Un dernier constat porte sur les produits de substitution. Là encore, pas de comparaison possible avec le pétrole puisque l’eau douce est absolument et définitivement irremplaçable. La baisse de production du pétrole et l’augmentation de son prix sont autant d’incitations à développer des énergies alternatives et renouvelables. S’agissant de l’eau, on peut certes améliorer sa gestion, freiner son gaspillage et augmenter sa productivité grâce à de nouvelles technologies ; on peut aussi dans certains cas renoncer tout à fait à l’eau (entre autres pour l’évacuation des déchets humains). Mais elle reste la seule ressource capable de répondre à certains besoins essentiels et vitaux. On peut se passer d’un produit lorsque le coût d’un autre, à performances égales, devient compétitif. L’eau, elle, n’a pas d’autre concurrent qu’elle-même. La seule limite (pour l’eau de dessalement par exemple) est le prix - économique, social, environnemental - que l’on est prêt à payer pour se la procurer.

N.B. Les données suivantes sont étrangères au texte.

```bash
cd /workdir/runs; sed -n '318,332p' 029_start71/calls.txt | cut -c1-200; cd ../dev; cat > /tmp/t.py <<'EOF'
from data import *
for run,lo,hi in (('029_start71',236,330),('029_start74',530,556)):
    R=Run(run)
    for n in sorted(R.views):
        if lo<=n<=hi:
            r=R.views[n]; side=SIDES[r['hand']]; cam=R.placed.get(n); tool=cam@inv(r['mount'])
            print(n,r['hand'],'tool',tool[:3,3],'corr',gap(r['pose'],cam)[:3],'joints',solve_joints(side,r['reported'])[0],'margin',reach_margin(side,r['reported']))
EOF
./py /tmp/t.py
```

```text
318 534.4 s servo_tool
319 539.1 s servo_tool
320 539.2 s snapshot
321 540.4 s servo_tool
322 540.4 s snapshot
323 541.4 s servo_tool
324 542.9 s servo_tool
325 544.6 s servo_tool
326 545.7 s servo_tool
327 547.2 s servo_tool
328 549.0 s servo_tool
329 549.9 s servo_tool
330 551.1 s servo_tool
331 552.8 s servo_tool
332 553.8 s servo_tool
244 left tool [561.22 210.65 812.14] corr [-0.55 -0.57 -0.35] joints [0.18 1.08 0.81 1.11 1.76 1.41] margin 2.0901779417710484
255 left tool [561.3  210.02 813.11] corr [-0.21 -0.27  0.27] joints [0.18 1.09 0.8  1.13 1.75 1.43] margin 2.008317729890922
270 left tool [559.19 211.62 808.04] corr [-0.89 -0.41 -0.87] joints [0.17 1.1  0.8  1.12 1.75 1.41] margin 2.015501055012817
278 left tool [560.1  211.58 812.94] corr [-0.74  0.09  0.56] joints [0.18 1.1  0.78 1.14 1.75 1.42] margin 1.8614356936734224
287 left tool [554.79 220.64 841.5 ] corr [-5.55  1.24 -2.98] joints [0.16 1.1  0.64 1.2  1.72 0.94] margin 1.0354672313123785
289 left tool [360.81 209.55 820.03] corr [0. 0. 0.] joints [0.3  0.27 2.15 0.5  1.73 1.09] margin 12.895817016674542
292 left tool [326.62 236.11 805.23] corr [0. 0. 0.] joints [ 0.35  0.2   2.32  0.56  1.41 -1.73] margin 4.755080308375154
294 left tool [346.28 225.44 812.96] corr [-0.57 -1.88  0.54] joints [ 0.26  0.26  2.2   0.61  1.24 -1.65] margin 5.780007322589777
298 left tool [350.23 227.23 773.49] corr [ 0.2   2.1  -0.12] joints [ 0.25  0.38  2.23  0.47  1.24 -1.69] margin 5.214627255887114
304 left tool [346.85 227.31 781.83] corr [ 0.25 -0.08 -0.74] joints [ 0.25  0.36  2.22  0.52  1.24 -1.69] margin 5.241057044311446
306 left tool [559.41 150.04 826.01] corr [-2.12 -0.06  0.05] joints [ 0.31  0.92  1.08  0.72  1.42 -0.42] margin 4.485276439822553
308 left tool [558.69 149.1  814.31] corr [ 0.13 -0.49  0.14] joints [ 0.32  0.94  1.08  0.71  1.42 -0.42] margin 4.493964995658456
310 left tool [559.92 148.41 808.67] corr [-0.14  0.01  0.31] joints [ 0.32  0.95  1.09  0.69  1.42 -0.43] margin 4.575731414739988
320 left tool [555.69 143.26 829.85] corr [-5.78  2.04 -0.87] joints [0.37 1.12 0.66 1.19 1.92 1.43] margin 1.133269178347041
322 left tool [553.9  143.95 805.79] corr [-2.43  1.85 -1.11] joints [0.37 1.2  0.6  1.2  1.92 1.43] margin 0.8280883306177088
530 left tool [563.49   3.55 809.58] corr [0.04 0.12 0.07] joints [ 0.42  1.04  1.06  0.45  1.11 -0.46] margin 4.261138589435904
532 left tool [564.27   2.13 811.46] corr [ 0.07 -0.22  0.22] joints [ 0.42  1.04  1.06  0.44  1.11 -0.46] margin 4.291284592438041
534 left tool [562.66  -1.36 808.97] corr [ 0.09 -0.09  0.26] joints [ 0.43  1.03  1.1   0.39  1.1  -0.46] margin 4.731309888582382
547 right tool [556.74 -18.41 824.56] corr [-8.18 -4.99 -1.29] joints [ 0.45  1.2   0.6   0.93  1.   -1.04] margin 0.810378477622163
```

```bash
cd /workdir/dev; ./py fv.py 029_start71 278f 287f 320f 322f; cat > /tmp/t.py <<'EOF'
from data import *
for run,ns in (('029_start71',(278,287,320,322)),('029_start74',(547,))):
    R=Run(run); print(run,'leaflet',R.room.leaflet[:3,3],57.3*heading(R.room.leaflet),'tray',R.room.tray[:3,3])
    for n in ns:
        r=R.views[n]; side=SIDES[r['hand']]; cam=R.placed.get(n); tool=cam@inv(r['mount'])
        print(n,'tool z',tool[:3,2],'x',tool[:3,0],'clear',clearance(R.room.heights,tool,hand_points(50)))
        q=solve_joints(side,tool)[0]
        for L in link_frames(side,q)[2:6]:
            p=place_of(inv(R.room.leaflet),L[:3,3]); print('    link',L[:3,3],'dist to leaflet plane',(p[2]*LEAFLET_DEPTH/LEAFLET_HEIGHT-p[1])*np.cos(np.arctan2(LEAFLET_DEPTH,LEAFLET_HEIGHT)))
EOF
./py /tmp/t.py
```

Au terme de ses réflexions, Peter Gleick avance la notion de ’pic écologique’ de l’eau. Il faut bien se rendre compte, en effet, que l’eau ne sert pas seulement à satisfaire des besoins humains, mais qu’elle est aussi un principe vital pour toute la nature. Si les usages humains de l’eau augmentent, les écosystèmes en recevront moins et ne pourront plus jouer leur rôle absolument essentiel dans le cycle hydrologique. Et il arrive un moment où les prélèvements sont tels qu’ils causent davantage de dégâts environnementaux, parfois irréversibles (5), qu’ils ne génèrent de bénéfices économiques. Le ’pic écologique’ se situerait donc là où s’équilibrent les usages humains de l’eau et sa capacité de service naturel.
Pour Peter Gleick, il paraît évident que la comparaison avec le ‘pic de production’ du pétrole signifie aussi la fin de l’eau bon marché et d’accès facile. Le temps est venu de changer de paradigme et d’utiliser l’eau d’une façon plus intelligente, c’est-à-dire de mieux gérer les besoins des usagers et cesser de croire qu’il suffit de multiplier les forages et les barrages. Prendre conscience des vraies valeurs de l’eau mène forcément à des choix différents de ceux que l’on a toujours considérés comme allant de soi.
De tout cela, on peut déduire aussi qu’il vaudrait mieux bannir ‘l’or bleu’ de son vocabulaire. L’image renvoie certes à un bien extrêmement précieux. Mais par sa référence implicite à l’or noir, elle induit trop d’ambigüités et d’idées fausses. Laissons donc cette formule à ceux qui font de l’eau une marchandise et un moyen de profits. Comme l’or noir aux rois du pétrole. Et l’or blanc aux "maquereaux des cimes blanches", comme disait Chappaz.